I pound my fists against the window, my cries turning frantic as the car jolts forward.
“Stop the car!” I scream. “Please!”
“Fantasia—”
“Let me out!” My voice breaks, raw and desperate. I throw my shoulder against the door, twisting the handle again and again even though I know it won’t budge. “I have to get to her! I have to?—”
“Fantasia!” Achilles’s voice cuts through the chaos, sharp and commanding. “You need to listen to me!”
I whip around, breathless and shaking. “I don’t need to listen!” I snap, tears still streaming down my face. “I need to get to her before it’s too late!”
“You won’t get to her if you run out there alone,” Achilles says, his voice gentler now but no less firm. “We have a plan. We’ve taken precautions.”
I shake my head violently, chest heaving. “You don’t understand,” I whisper, my voice breaking. “He’s going to hurt her- he’s going to?—”
“She’s alive,” Achilles says firmly. “And we’re going to keep her that way. But you have to trust us.”
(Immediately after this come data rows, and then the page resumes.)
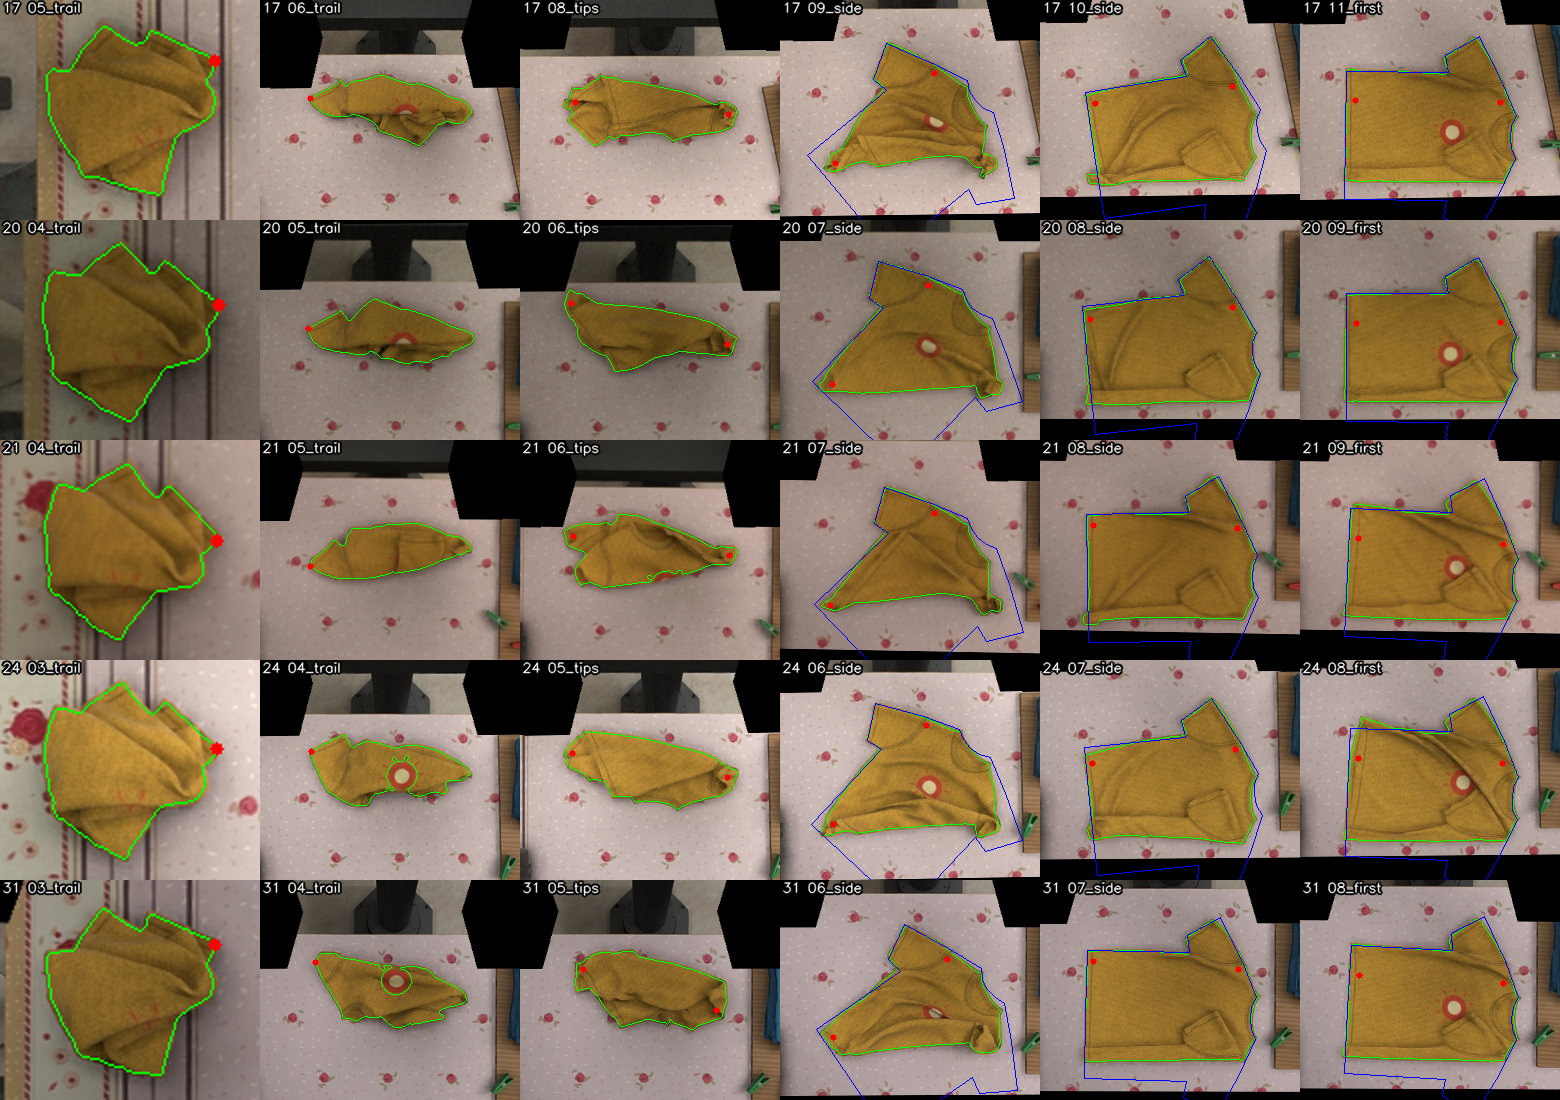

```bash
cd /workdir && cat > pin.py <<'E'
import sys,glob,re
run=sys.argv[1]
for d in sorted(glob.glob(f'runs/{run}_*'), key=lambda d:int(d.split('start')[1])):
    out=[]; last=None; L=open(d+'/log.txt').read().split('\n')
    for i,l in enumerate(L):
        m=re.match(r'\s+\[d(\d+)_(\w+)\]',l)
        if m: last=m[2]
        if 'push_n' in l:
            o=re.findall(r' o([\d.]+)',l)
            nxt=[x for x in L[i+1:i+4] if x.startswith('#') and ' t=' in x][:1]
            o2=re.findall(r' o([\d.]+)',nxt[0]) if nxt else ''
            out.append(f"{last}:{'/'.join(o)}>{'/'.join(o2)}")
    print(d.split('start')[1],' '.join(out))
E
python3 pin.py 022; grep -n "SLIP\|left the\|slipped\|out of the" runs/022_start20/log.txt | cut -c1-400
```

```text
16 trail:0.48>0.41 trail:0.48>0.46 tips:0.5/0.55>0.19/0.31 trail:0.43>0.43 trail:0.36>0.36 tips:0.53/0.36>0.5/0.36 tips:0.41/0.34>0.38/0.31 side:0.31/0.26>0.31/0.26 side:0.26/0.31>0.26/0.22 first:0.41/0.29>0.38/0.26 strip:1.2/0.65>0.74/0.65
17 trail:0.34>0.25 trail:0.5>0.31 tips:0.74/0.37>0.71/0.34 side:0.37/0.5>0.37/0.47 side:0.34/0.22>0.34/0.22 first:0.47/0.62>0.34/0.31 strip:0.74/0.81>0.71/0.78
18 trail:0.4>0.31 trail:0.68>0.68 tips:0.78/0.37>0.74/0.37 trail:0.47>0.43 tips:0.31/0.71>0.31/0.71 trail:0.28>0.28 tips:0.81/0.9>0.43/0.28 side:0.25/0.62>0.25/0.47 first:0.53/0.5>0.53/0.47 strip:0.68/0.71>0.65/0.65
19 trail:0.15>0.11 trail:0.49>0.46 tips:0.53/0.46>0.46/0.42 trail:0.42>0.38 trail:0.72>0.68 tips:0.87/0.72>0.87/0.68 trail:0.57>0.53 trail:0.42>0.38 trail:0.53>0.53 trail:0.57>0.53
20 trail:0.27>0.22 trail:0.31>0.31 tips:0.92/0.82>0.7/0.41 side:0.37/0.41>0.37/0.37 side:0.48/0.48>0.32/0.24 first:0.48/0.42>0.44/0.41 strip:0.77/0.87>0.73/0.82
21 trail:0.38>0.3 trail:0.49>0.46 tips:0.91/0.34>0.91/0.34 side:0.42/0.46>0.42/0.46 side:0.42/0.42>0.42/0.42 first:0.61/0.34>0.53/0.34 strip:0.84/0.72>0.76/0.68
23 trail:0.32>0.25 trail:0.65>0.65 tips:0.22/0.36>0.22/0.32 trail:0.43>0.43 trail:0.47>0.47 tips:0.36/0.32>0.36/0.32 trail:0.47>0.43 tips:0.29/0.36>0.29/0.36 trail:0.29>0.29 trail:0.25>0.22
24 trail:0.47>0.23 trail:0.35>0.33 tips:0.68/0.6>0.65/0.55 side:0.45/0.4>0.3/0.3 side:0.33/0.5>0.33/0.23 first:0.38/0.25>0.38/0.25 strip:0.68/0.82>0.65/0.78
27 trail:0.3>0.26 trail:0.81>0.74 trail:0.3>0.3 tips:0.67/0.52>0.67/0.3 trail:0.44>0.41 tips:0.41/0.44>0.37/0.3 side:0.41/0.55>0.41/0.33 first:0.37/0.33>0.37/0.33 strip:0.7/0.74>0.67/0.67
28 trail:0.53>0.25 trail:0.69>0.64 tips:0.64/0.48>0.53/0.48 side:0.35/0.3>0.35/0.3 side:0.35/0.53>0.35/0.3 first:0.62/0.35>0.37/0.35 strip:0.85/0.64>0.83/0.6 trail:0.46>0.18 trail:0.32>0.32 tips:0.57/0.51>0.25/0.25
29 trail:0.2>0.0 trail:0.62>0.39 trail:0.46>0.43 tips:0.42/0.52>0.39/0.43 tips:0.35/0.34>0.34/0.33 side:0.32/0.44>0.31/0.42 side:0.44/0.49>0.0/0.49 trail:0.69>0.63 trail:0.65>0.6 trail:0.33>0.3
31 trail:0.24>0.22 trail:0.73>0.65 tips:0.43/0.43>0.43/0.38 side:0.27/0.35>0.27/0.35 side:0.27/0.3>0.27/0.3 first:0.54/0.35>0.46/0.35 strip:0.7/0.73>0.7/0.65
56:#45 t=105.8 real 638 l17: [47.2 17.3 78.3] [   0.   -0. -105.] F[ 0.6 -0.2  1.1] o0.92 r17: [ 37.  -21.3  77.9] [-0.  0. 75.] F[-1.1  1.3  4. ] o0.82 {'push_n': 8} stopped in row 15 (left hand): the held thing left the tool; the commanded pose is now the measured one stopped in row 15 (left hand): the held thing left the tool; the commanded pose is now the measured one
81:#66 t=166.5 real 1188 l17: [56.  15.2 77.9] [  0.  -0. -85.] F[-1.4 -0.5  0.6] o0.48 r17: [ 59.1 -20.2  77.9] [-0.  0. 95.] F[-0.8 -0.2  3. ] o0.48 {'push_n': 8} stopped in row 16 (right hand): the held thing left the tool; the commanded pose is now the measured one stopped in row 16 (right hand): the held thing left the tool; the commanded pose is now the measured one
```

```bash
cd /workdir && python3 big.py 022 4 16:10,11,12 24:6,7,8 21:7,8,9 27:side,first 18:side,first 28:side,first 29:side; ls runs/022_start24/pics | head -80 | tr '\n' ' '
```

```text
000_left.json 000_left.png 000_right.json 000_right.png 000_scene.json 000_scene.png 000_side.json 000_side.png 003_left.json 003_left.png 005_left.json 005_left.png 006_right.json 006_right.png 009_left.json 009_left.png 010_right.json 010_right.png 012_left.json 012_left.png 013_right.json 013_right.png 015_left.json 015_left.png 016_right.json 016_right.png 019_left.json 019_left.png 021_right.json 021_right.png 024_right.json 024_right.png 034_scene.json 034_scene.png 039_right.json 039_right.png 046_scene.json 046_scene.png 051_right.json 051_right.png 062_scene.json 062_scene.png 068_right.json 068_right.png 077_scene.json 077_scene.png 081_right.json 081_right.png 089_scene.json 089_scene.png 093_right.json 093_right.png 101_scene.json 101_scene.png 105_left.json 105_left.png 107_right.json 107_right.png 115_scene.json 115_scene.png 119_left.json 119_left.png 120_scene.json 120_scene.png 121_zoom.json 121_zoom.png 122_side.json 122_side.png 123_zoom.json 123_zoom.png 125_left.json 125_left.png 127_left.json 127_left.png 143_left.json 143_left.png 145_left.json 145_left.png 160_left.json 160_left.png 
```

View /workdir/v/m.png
Trust? How can I trust anyone right now when Harold’s carrying my little girl further away with every second that passes?
“Please,” I choke out, my voice crumbling into a sob. “Please, just… let me go.”
“Fantasia, stop,” Piers growls, his voice low and strained. “You’re not helping her like this.”
I freeze.
It’s his voice- only... it’s not. The words are softer, the accent thicker- a rich Irish lilt that curls around my name in a way I’ve never heard before.
Slowly, I turn.
Piers- or the man I thought was Piers- is watching me from the other side of the car. His face is familiar, so painfully familiar. The sharp line of his jaw, the intense dark eyes, the copper-red hair that curls slightly at the ends. But now that I’m really looking, I see what I missed before- the faint scar along his cheekbone, the way his brow creases just a little deeper when he frowns.
“You’re... not him.”
“I’m not,” he says quietly.
It hits me- the memory I’d buried, blurred by panic and exhaustion. The night we ran through the forest, stumbling blindly in the dark with Harold’s men and the Crowes closing in. This is the man who, instead of dragging me back, let me go two years ago, the man who could only be Piers’s identical twin.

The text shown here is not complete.